LONDON (Reuters) -The European Union set out its third wave of reforms in six years on Thursday to try to build a seamless securities market that can compete better with London and New York, a step that will pit stock exchanges against rival platforms.
The EU project to create a capital markets union (CMU) suffered a blow when Britain and its large financial sector left the bloc.
To keep the project on track, the EU’s executive European Commission proposed establishing a “tape” or record of stock and bond prices, and giving investors free information on companies. It also proposed tweaks to long-term investment funds, and plans to better coordinate how they are regulated.
The Commission wants to make it easier to raise money for companies to meet climate goals and recover from the financial blow of the COVID-19 pandemic.
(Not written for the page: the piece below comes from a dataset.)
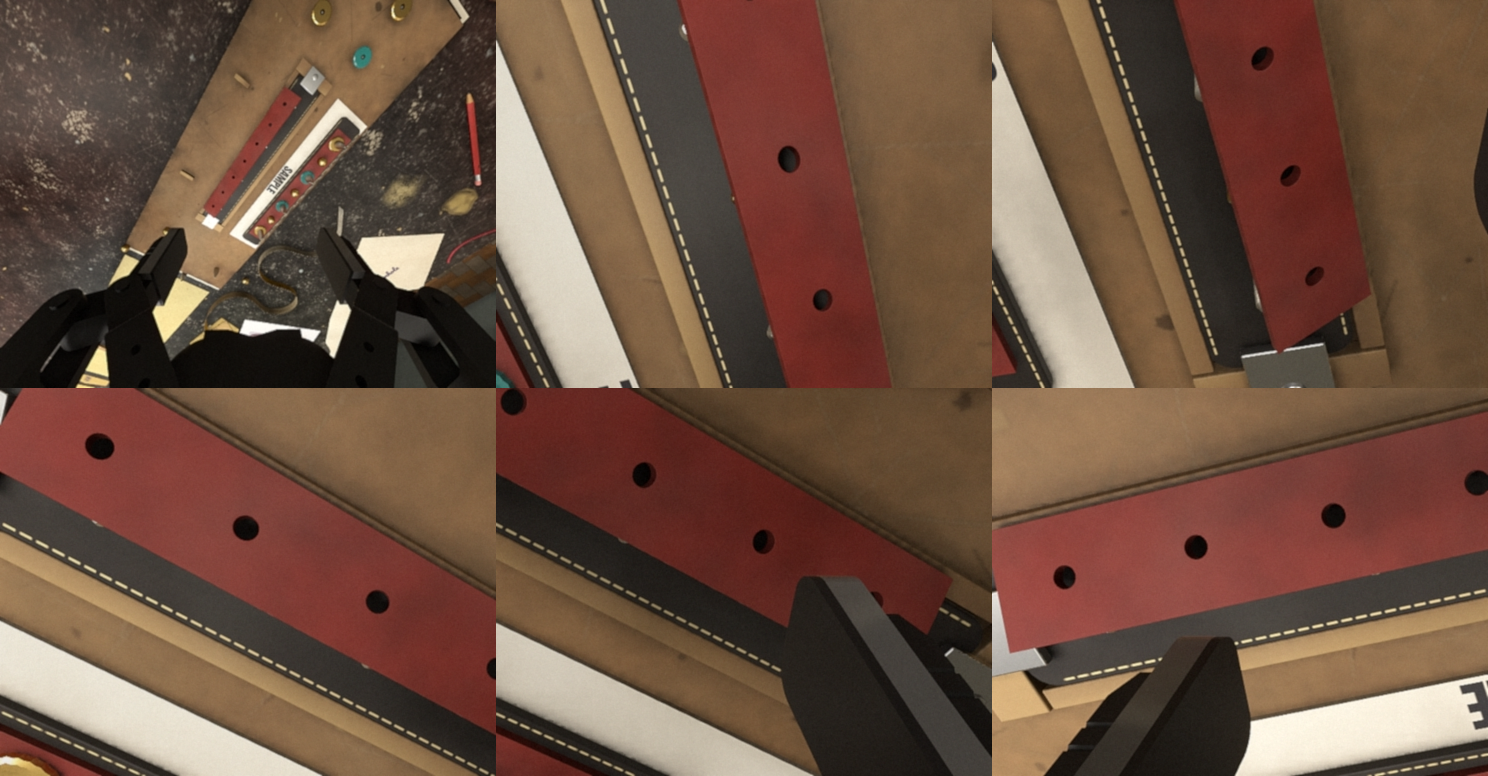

Brexit also leaves Brussels with a financial competitor on its doorstep.
“It’s important that we develop our own capital markets,” EU financial services chief Mairead McGuinness said.
The tape of securities prices and single point of information will create a “decisive moment” for CMU when implemented, she said.
“There are a lot of good factors pulling together to make the development of capital market union more likely than if we didn’t have those forces pushing us to sustainability,” she said.
The proposals will need approval from the European Parliament and EU states to become law, with compromises expected.
Markus Ferber, a German centre-right member of the European Parliament, said the proposals make modest progress but fail to match the ambition of the CMU project by leaving out big items like changing taxation rules.
German investment funds association BVI said the proposed European Single Access Point for company information would help asset managers meet increasing reporting obligations in a more cost-effective way.
Lawmakers and EU states will face industry lobbying over the proposed consolidated tape to provide stock transaction prices as “close to real time as technically possible” – and at a low cost or free to retail investors.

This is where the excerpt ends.